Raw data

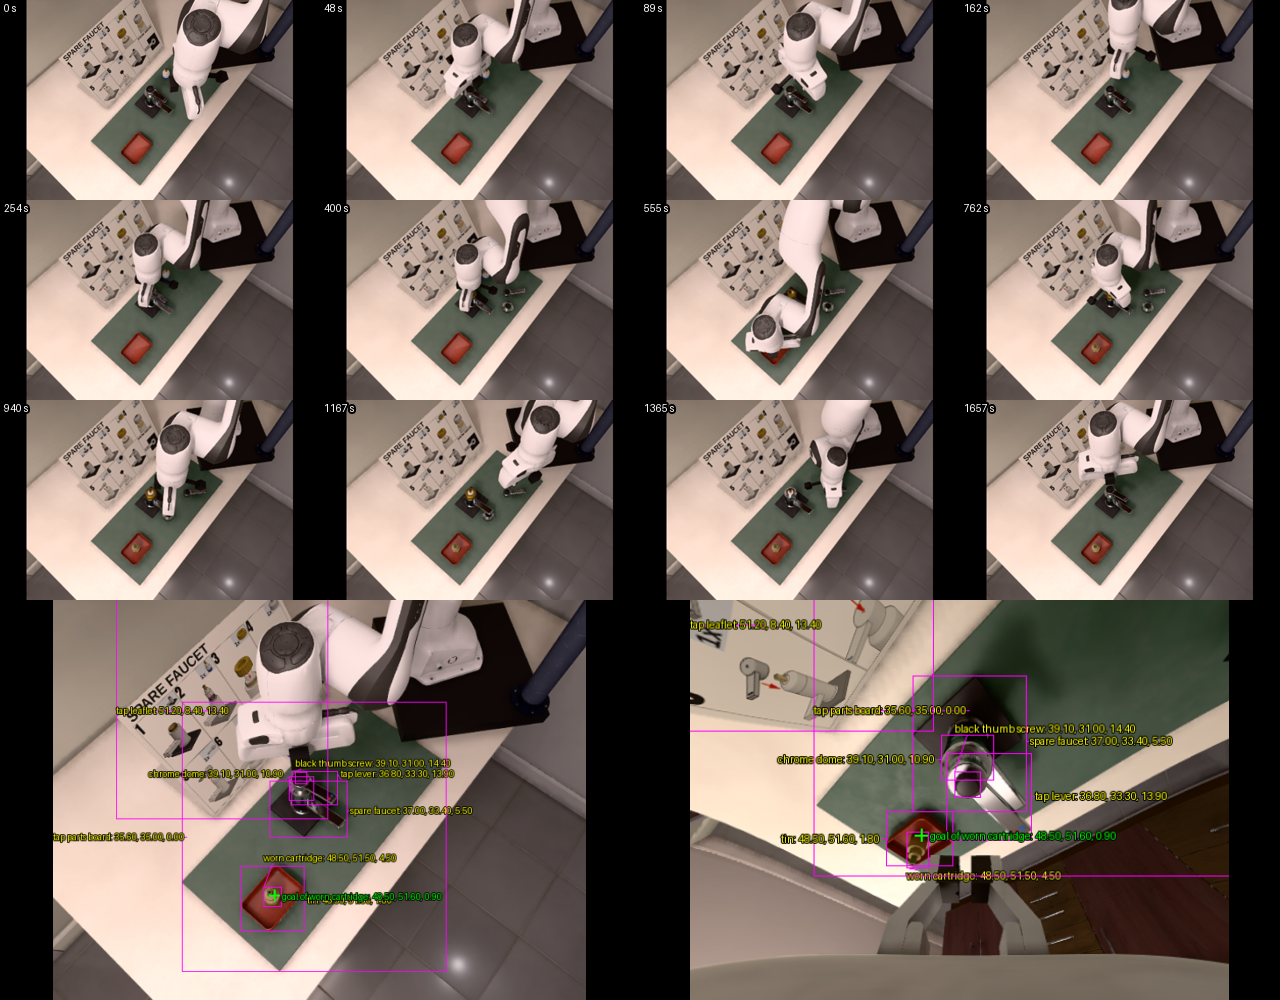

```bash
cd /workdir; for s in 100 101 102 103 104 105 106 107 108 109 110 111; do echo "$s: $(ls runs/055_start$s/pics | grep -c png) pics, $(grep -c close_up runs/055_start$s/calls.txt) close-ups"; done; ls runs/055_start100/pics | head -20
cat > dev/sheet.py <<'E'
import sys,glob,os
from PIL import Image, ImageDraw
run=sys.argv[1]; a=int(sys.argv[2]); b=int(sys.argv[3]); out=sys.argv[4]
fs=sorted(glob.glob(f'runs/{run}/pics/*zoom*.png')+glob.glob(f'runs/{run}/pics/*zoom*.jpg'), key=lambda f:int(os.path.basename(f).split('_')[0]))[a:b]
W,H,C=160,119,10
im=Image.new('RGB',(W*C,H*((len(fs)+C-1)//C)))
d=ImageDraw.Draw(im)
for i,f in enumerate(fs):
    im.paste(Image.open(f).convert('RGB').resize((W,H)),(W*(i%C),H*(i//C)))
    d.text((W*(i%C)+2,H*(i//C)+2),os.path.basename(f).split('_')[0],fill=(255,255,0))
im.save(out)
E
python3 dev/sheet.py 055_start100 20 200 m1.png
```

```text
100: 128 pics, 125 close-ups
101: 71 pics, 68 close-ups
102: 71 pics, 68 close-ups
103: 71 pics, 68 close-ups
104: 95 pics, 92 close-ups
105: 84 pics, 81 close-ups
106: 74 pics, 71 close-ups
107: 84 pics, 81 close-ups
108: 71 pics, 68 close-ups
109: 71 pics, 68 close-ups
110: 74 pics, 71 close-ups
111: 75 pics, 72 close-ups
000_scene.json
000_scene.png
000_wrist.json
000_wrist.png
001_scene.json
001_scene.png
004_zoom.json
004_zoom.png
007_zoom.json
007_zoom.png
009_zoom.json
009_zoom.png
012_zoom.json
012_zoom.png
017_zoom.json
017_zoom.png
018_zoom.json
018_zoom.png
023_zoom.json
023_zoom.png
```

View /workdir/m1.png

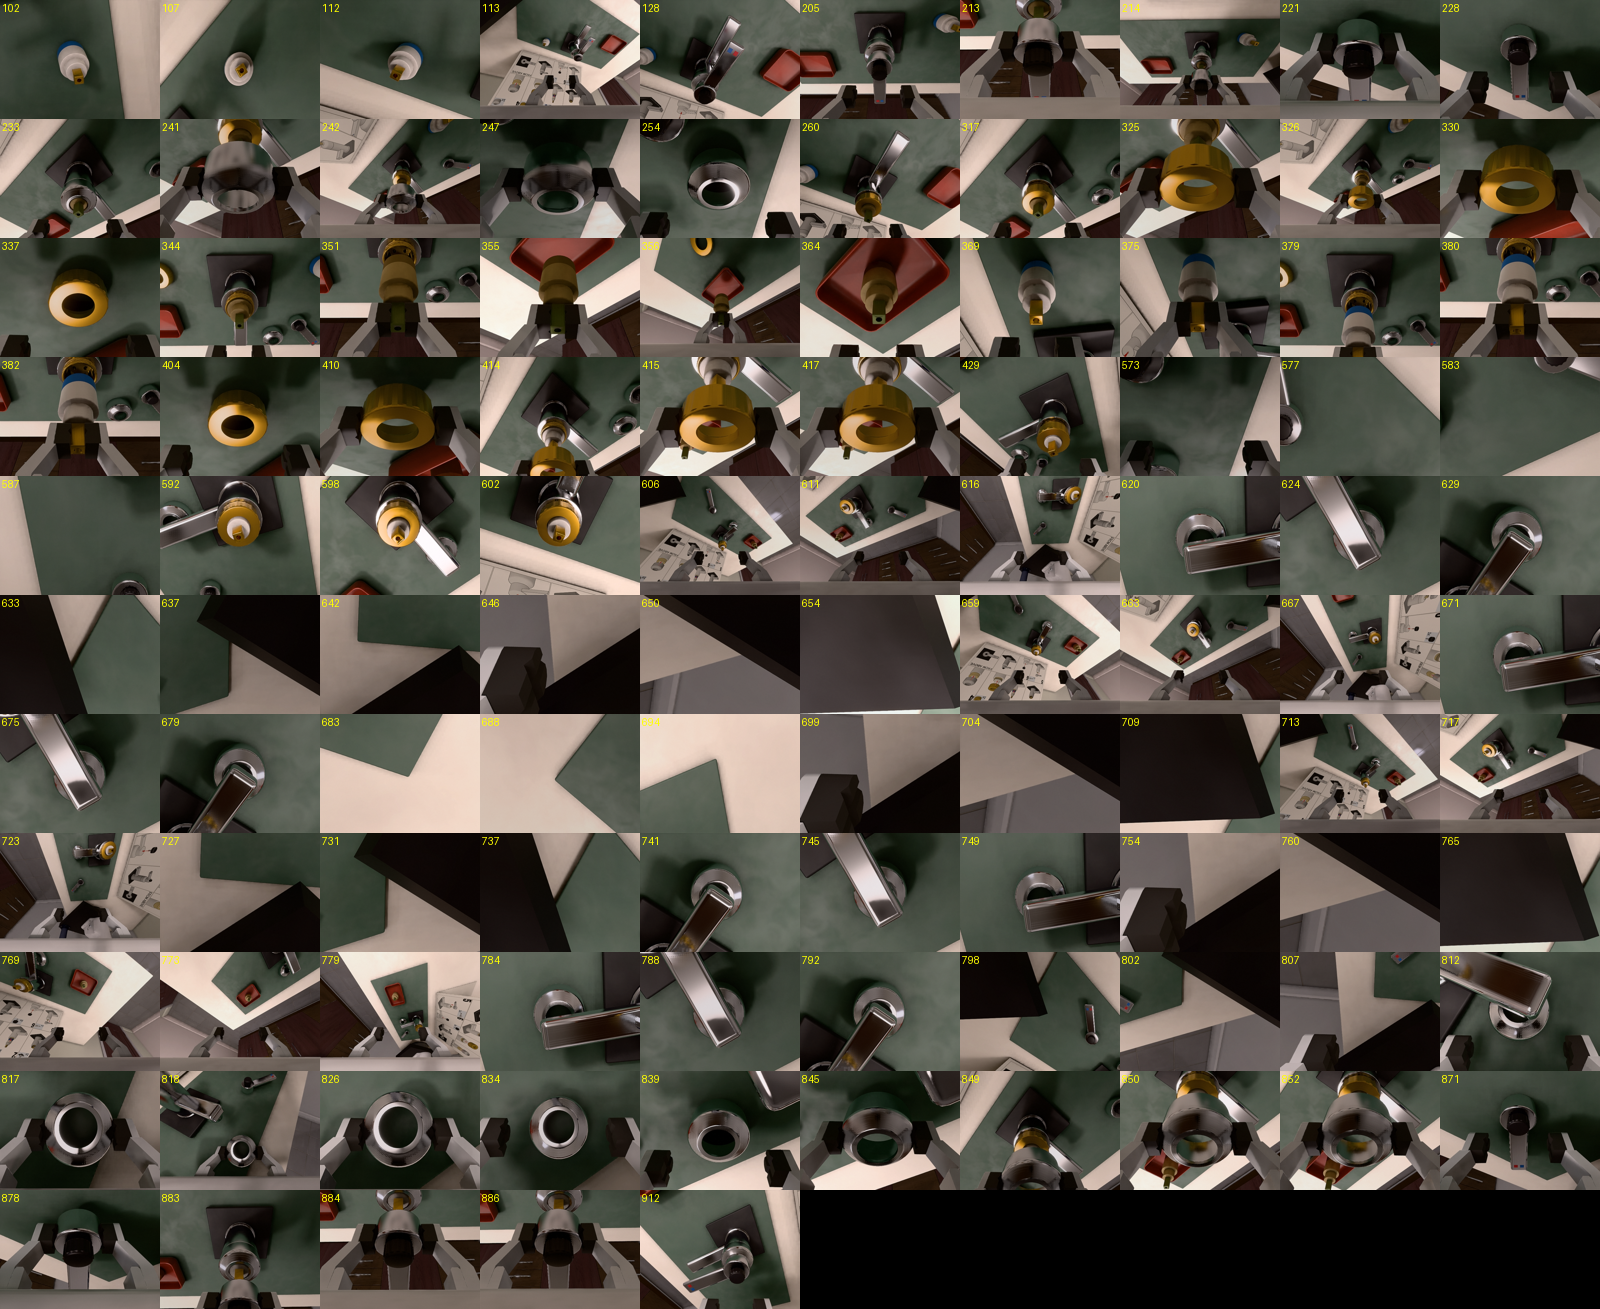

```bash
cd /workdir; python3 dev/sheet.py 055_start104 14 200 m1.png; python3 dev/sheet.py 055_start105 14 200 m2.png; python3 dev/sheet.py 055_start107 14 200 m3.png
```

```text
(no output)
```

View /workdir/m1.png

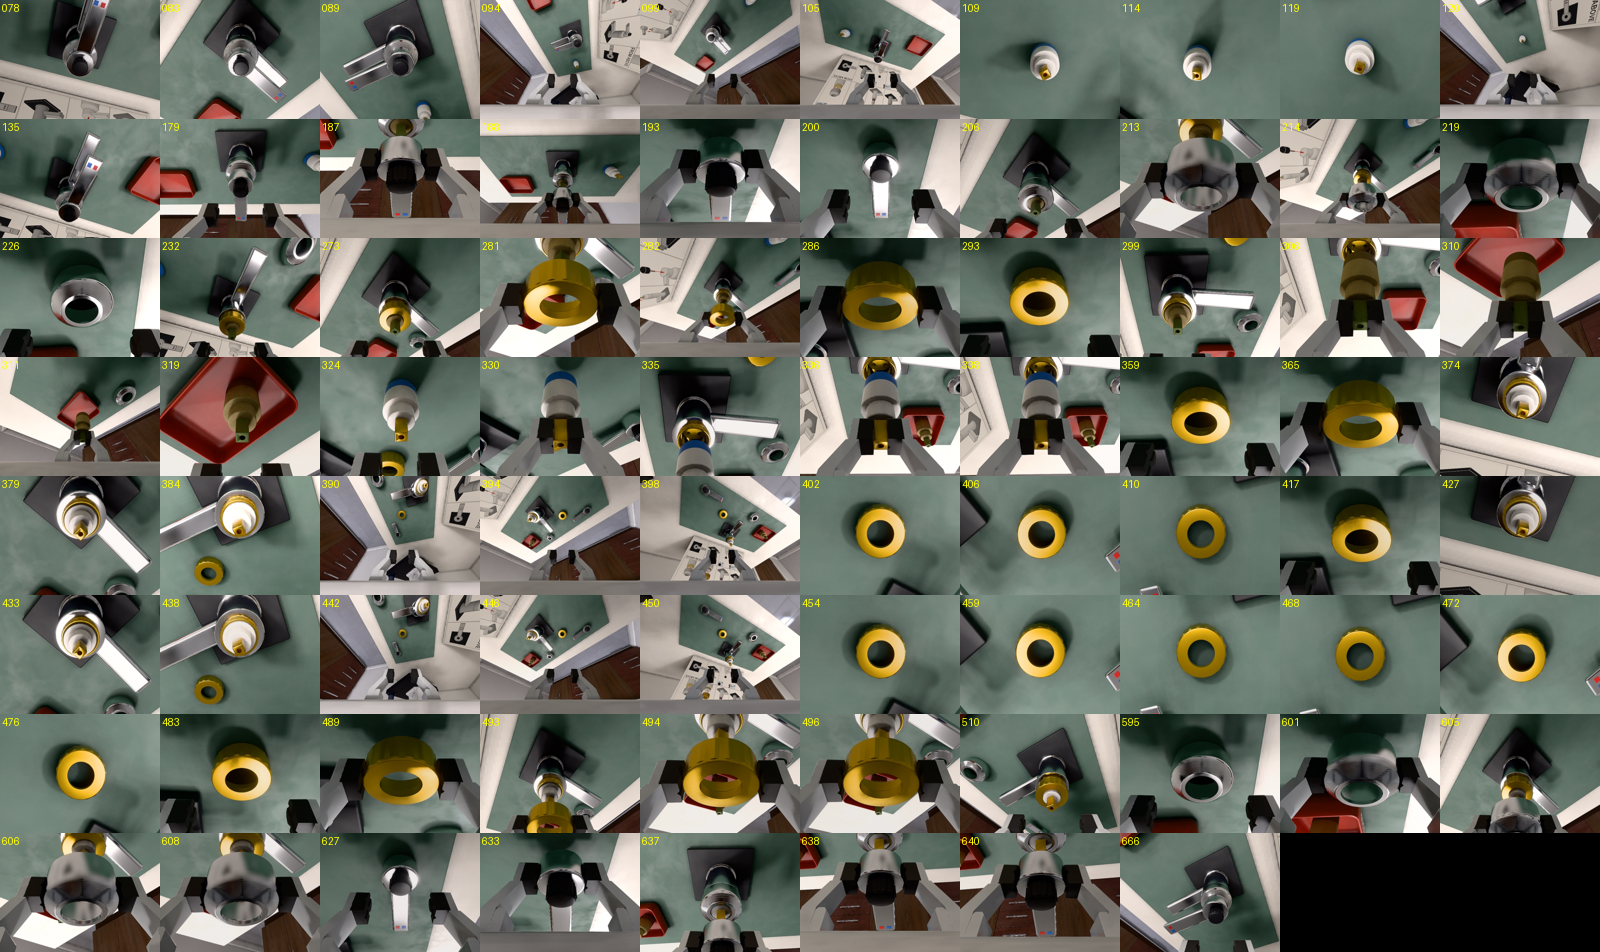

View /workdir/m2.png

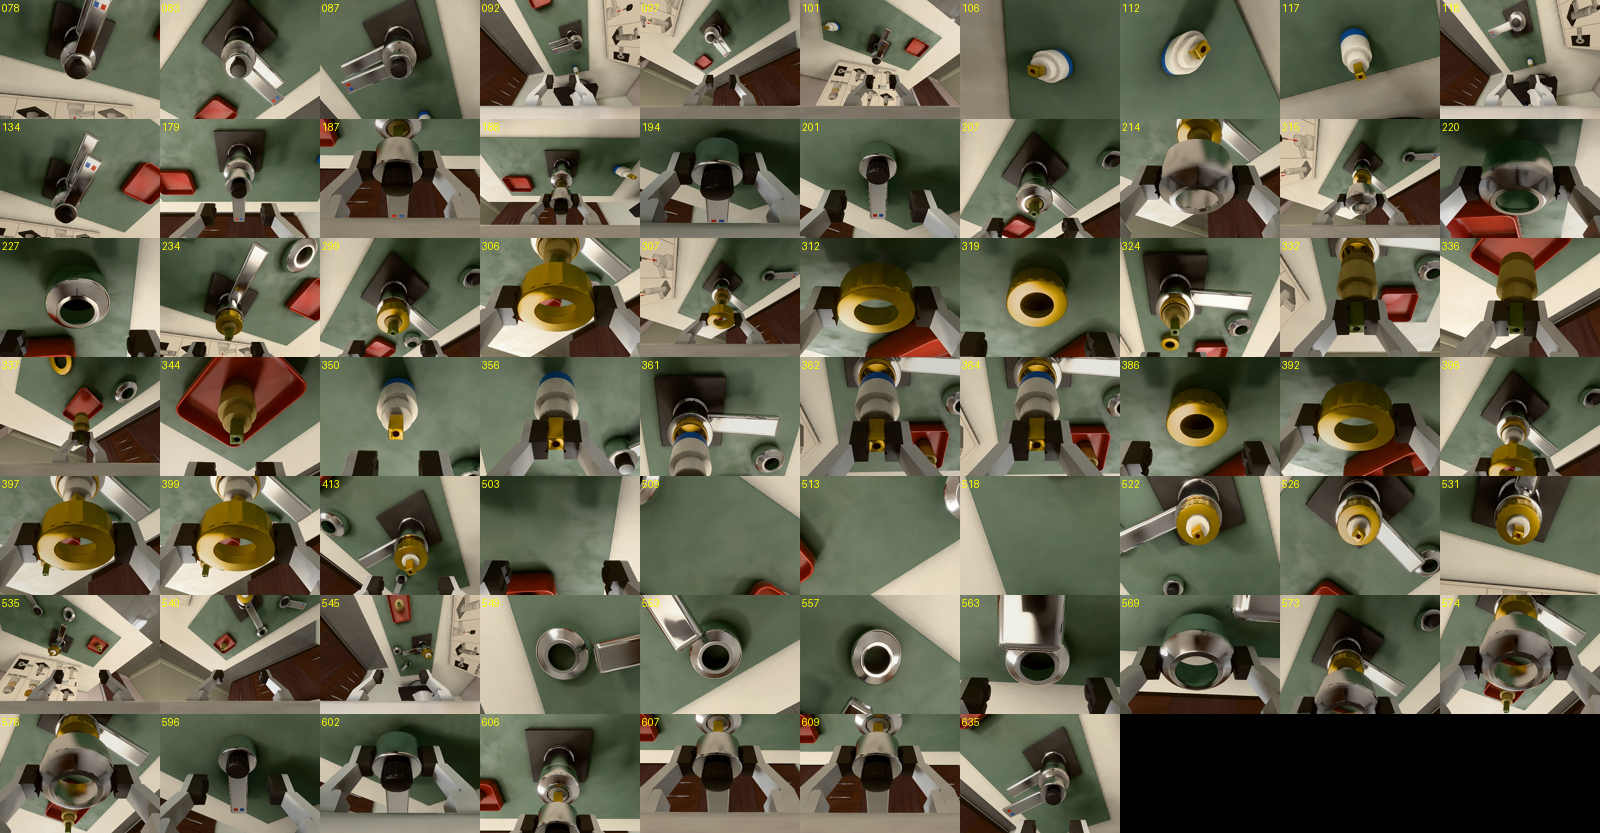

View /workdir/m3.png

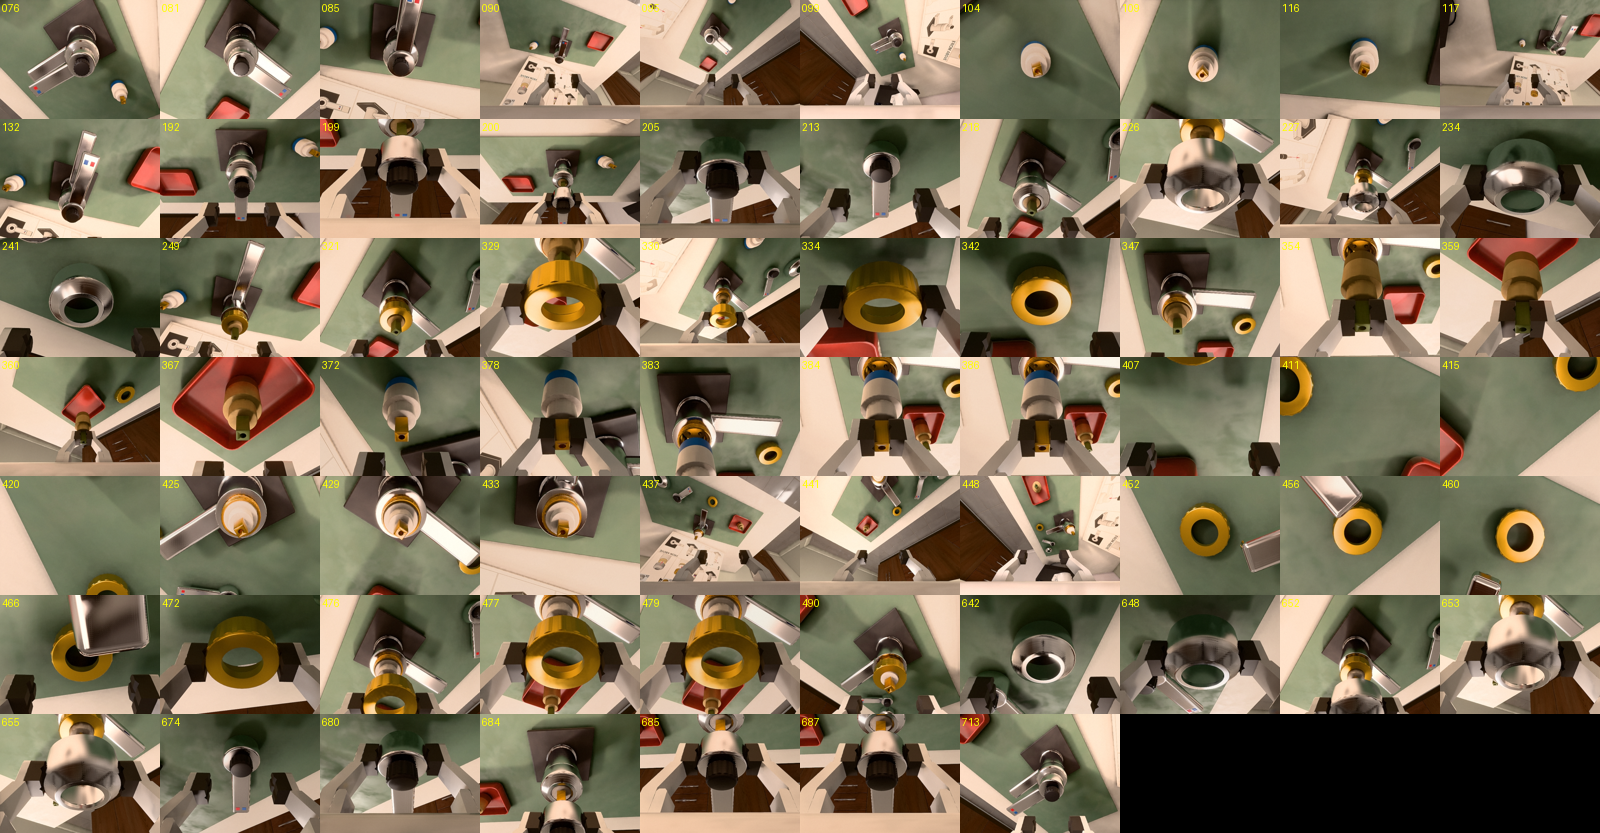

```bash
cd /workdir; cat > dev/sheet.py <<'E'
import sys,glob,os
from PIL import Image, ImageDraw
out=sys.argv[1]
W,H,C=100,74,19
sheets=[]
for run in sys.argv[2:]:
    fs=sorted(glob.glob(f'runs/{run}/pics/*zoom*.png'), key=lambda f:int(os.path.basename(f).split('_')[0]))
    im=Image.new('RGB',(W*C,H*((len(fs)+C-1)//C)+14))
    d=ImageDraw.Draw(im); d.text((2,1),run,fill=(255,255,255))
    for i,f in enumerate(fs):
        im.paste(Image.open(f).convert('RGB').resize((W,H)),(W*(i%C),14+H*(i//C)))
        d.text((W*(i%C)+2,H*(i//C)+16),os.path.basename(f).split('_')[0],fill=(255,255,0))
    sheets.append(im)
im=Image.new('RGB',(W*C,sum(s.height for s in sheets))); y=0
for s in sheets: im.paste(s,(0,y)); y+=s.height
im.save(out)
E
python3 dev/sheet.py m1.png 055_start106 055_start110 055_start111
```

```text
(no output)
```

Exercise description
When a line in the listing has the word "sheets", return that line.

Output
sheets=[]
    sheets.append(im)
im=Image.new('RGB',(W*C,sum(s.height for s in sheets))); y=0
for s in sheets: im.paste(s,(0,y)); y+=s.height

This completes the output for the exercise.